そして、この3人の生活の中に、ある日から、記憶喪失で、行くあてのない、という、
沢渡真琴(さわたりまこと)
が、居候を始めることによって、4人の朝食風景となるわけであるが、この、

から、ある日から、「一緒に暮すようになる」という、その、家庭生活イメージが、
リアル以上に「リアル」
なのである。なぜなら、私たちは、ほんとうに数えきれないくらいの、こういった生活を繰り返してきて、もう、こういったイメージなら、「抑えようとしても無理なくらい」に、勝手に頭から、次から次へと、湧き上がってくるからである。

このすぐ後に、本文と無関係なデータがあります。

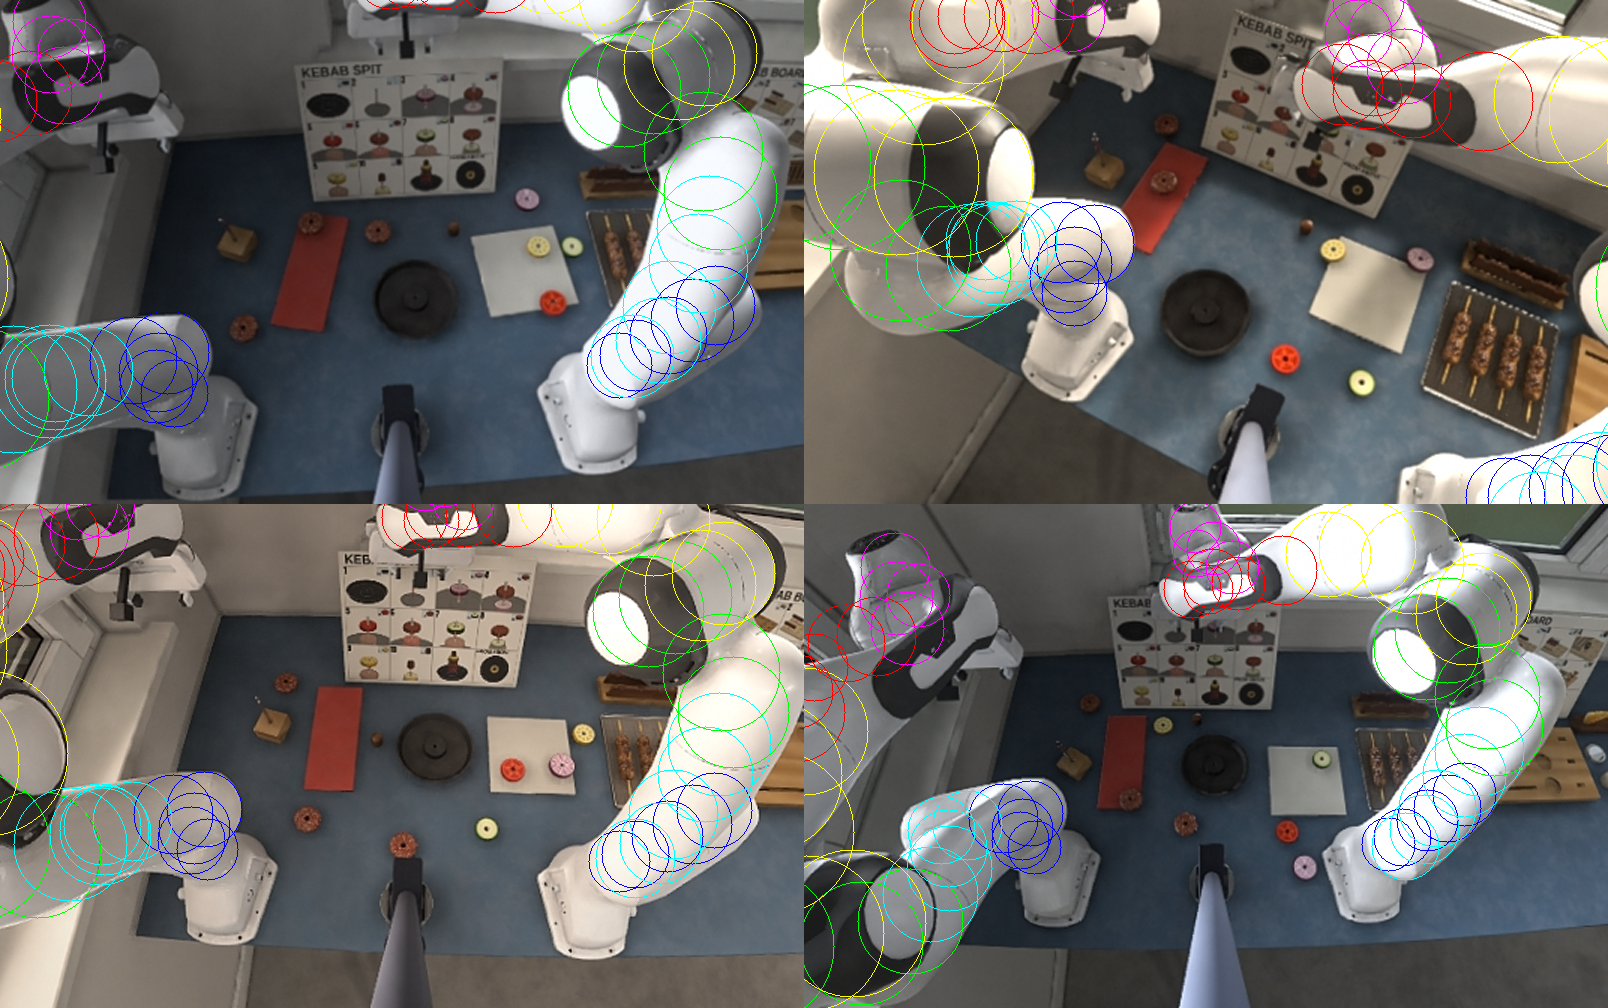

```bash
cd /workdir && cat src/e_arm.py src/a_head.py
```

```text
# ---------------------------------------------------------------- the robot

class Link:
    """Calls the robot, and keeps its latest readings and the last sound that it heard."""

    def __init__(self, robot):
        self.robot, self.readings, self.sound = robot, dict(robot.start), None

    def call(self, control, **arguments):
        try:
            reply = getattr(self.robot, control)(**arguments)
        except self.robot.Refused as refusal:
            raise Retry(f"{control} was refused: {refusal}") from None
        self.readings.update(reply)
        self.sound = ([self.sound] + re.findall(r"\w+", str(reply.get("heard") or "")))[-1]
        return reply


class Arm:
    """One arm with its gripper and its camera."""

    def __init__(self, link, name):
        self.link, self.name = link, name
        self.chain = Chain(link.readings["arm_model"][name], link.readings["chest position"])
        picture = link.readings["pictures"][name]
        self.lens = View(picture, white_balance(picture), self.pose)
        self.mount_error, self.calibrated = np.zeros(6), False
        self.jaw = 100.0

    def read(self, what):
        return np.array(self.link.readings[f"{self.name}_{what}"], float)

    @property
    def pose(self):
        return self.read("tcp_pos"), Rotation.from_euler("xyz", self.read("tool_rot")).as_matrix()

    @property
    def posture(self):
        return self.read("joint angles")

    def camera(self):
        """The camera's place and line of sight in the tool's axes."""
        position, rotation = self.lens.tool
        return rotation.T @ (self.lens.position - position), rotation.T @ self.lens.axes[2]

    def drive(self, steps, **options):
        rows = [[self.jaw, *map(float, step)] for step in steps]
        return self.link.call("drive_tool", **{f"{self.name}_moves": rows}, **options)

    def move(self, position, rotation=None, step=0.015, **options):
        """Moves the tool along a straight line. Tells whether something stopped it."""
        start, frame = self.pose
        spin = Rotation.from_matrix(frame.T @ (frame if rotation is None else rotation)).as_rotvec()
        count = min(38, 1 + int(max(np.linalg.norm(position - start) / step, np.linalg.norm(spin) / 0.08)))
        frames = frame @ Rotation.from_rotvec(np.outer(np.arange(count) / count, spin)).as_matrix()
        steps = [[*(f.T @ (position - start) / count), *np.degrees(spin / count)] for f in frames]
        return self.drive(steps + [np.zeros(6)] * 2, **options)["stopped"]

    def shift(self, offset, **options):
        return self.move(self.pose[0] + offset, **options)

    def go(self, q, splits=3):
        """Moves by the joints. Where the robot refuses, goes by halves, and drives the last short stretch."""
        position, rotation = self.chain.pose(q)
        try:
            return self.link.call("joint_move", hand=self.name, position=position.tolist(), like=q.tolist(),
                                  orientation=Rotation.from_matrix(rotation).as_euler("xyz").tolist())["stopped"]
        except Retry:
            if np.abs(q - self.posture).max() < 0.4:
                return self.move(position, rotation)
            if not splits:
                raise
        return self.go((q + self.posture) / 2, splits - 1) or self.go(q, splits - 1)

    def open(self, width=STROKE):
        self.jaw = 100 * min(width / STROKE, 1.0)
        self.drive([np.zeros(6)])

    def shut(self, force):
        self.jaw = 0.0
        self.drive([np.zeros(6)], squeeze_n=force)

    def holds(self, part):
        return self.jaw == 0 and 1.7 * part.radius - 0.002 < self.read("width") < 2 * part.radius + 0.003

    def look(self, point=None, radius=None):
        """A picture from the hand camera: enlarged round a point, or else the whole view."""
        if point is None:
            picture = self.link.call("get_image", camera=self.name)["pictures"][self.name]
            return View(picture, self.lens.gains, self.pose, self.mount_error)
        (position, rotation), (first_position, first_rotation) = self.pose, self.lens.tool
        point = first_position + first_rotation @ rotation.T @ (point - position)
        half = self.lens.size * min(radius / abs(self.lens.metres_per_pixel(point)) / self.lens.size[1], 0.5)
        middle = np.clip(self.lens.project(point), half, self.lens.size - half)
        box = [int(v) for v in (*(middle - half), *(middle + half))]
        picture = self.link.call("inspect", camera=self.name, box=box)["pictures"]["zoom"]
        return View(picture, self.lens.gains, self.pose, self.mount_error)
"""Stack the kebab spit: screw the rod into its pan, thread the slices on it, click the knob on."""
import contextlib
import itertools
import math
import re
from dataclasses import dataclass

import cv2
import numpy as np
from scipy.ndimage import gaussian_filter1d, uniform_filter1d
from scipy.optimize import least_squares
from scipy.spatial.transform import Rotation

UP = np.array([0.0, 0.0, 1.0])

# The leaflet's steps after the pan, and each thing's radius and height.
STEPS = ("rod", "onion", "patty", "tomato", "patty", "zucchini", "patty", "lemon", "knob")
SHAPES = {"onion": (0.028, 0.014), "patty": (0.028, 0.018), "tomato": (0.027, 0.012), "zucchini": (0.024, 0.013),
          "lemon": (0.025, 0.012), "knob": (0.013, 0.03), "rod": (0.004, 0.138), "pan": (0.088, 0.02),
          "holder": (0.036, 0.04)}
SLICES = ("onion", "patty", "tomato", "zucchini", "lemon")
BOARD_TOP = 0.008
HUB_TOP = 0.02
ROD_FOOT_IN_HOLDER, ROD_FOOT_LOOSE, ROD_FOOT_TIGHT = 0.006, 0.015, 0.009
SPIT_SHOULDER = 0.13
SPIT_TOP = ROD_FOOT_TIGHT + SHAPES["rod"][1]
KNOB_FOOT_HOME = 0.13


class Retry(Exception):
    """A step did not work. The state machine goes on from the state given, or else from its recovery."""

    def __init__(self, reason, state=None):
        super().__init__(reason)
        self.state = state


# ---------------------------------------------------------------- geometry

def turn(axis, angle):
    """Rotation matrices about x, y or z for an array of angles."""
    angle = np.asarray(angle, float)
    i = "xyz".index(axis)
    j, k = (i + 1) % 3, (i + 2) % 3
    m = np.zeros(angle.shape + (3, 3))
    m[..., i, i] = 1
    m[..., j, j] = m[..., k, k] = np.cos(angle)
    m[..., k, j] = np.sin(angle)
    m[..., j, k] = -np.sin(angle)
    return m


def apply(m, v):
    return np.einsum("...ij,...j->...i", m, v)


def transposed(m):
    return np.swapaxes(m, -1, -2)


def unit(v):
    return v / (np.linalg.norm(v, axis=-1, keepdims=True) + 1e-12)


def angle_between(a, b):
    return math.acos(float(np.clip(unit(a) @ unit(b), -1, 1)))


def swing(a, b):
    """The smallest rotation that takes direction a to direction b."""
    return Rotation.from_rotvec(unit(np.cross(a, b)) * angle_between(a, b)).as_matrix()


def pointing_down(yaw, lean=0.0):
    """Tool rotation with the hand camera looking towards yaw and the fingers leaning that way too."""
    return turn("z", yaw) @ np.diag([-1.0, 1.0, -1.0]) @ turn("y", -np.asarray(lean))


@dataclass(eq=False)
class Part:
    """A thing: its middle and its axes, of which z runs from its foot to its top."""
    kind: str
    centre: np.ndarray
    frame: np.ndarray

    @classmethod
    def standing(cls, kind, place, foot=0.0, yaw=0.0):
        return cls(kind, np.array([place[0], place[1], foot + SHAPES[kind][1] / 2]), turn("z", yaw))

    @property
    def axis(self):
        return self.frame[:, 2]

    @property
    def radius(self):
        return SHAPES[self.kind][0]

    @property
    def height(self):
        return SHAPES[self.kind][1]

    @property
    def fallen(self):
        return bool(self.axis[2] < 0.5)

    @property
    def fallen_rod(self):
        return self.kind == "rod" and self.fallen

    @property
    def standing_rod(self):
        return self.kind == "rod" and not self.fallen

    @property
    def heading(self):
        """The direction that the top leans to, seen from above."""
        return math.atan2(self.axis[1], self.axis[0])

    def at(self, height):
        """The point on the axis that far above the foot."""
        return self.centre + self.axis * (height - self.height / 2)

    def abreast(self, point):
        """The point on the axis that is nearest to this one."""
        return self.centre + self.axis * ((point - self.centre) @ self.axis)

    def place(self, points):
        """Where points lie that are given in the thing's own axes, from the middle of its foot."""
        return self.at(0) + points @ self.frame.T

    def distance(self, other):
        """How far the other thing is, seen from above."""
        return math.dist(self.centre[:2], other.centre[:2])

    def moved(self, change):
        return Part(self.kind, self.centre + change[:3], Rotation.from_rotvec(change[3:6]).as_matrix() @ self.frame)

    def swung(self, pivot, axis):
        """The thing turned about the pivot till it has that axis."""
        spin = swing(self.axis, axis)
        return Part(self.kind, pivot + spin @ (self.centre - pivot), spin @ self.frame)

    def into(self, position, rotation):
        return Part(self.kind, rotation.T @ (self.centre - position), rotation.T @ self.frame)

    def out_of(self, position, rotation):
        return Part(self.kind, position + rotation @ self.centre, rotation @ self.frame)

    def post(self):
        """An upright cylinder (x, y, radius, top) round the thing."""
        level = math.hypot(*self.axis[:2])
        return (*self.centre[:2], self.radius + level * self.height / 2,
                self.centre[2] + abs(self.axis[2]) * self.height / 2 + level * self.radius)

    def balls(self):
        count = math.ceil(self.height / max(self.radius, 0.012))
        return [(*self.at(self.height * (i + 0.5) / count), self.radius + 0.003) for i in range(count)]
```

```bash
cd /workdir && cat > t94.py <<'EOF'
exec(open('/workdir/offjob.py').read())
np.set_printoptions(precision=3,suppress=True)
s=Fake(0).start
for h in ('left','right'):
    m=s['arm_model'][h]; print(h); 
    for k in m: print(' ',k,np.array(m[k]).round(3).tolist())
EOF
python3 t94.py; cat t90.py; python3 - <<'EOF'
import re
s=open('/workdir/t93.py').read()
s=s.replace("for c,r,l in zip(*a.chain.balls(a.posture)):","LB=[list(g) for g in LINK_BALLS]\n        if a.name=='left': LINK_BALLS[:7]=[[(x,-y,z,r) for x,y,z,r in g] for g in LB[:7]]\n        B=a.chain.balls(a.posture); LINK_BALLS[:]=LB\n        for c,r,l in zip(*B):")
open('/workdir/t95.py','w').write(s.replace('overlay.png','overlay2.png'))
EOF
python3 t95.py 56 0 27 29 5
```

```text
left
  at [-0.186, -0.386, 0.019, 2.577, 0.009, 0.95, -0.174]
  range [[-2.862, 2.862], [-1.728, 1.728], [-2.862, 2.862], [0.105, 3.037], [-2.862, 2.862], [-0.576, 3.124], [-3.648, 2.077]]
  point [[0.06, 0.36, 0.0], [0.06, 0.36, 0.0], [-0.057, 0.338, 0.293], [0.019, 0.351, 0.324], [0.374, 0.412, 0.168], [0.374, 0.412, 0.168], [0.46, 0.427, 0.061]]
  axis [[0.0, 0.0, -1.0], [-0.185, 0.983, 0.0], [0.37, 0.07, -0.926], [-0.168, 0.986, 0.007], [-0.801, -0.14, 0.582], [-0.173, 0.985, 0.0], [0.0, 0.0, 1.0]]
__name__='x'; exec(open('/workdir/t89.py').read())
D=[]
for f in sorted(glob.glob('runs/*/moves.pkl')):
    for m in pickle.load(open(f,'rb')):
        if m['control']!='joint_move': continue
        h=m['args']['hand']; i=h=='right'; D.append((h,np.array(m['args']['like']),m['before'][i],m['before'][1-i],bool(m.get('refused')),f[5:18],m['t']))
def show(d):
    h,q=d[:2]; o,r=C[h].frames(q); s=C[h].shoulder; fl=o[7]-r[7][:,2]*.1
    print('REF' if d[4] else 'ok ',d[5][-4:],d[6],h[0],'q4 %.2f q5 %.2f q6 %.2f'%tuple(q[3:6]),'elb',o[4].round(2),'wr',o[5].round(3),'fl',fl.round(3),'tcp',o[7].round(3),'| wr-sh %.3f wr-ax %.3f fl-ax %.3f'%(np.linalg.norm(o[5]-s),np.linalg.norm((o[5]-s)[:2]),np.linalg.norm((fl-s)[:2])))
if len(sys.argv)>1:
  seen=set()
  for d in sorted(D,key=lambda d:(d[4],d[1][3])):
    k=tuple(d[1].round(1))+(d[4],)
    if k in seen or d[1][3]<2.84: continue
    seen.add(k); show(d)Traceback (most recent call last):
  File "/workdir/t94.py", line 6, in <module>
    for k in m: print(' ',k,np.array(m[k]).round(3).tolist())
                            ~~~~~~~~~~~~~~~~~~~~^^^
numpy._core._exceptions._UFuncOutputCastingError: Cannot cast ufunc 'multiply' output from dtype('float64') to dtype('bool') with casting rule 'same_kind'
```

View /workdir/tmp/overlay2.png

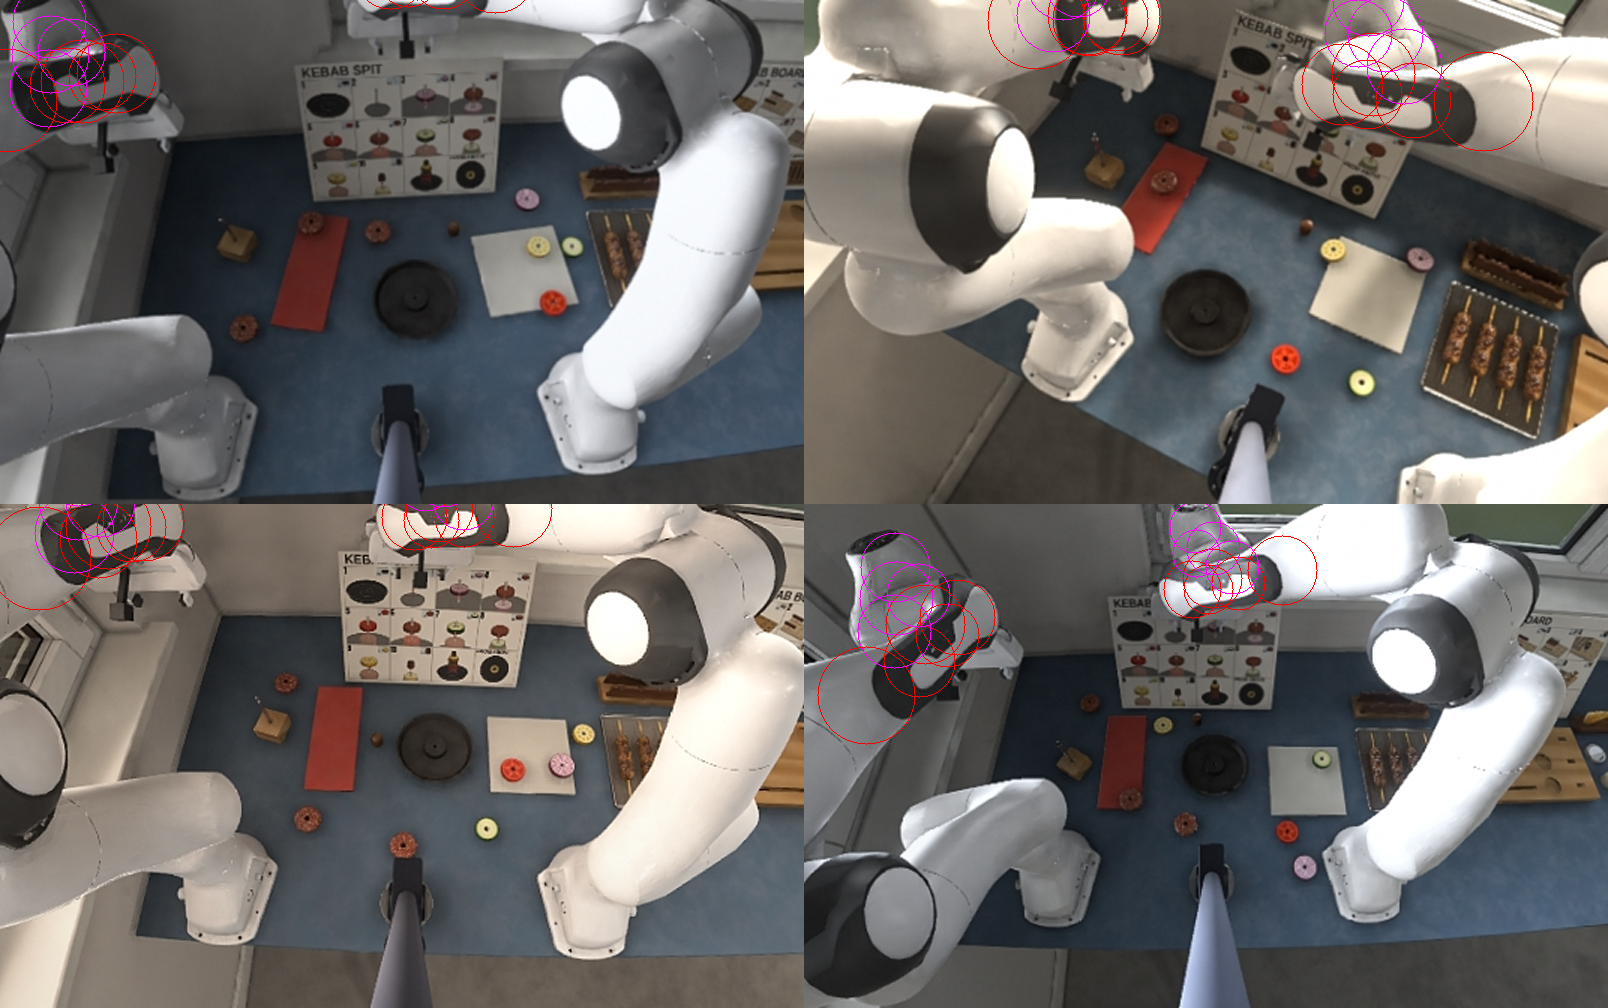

もちろん、いつものメンバーのいつもの朝食は、マンネリを通りこしてのマンネリであるわけで(あまりに、突き抜けすぎると、なんとも言えない境地になる、というのが今回の私の主張だが)、ある日、「家族が増える」ことになる、という、この、なんとも言えない、
沢渡真琴(さわたりまこと)編
の印象は、あまりにも、強烈すぎるくらいに強烈に、「新鮮」なのだ。
同じようなことは、「Air」にも言えるだろう。
神尾観鈴(かみおみすず)と、義理の母親だった、晴子(はるこ)、との二人暮しだったところに、人形使いで、各地をわたり歩いていた、国崎往人(くにさきゆきと)が、居候をするのだが、この、
小さな、ちゃぶ台
の回りに、3人で座っている姿には、強烈な既視感情が沸き上がってくる。私も小さい頃は、小さな貸家で、親や兄弟と小さなテーブルの回りに、座って、朝ご飯、昼御飯、夕飯をとり、みんなでテレビを見ていたわけだから。
こういったことを考えるとき、少し前に、中森明夫さんが、近年の「視聴率」をとっているドラマが、多くの場合、「学園もの」であることを指摘していたことを思い出す。
つまり、学校というころに、行ったことがない、という日本人は「ほとんど」いないわけである。特に、日本語は漢字の学習の難しさもあり(ここは、日本と中国は非常に「似ている」はずなのだ。つまり、日本と中国における学校の役割は、その他の国と異なっていて、強烈に「共感」しあえるはずなのだ)、ほぼ間違いなく、学校に行き、教室の、机に
ほぼ毎日
坐る。この、
膨大な数にのぼる、
体験の「ぶ厚さ」を考える必要がある。
つまり、「学校」というロールプレイは、あまりに、その「経験」が、ぶ厚すぎて、どんな内容のドラマだろうと、
鉄板
にしてしまうくらいの、ネタ、になっているということなのだろう...。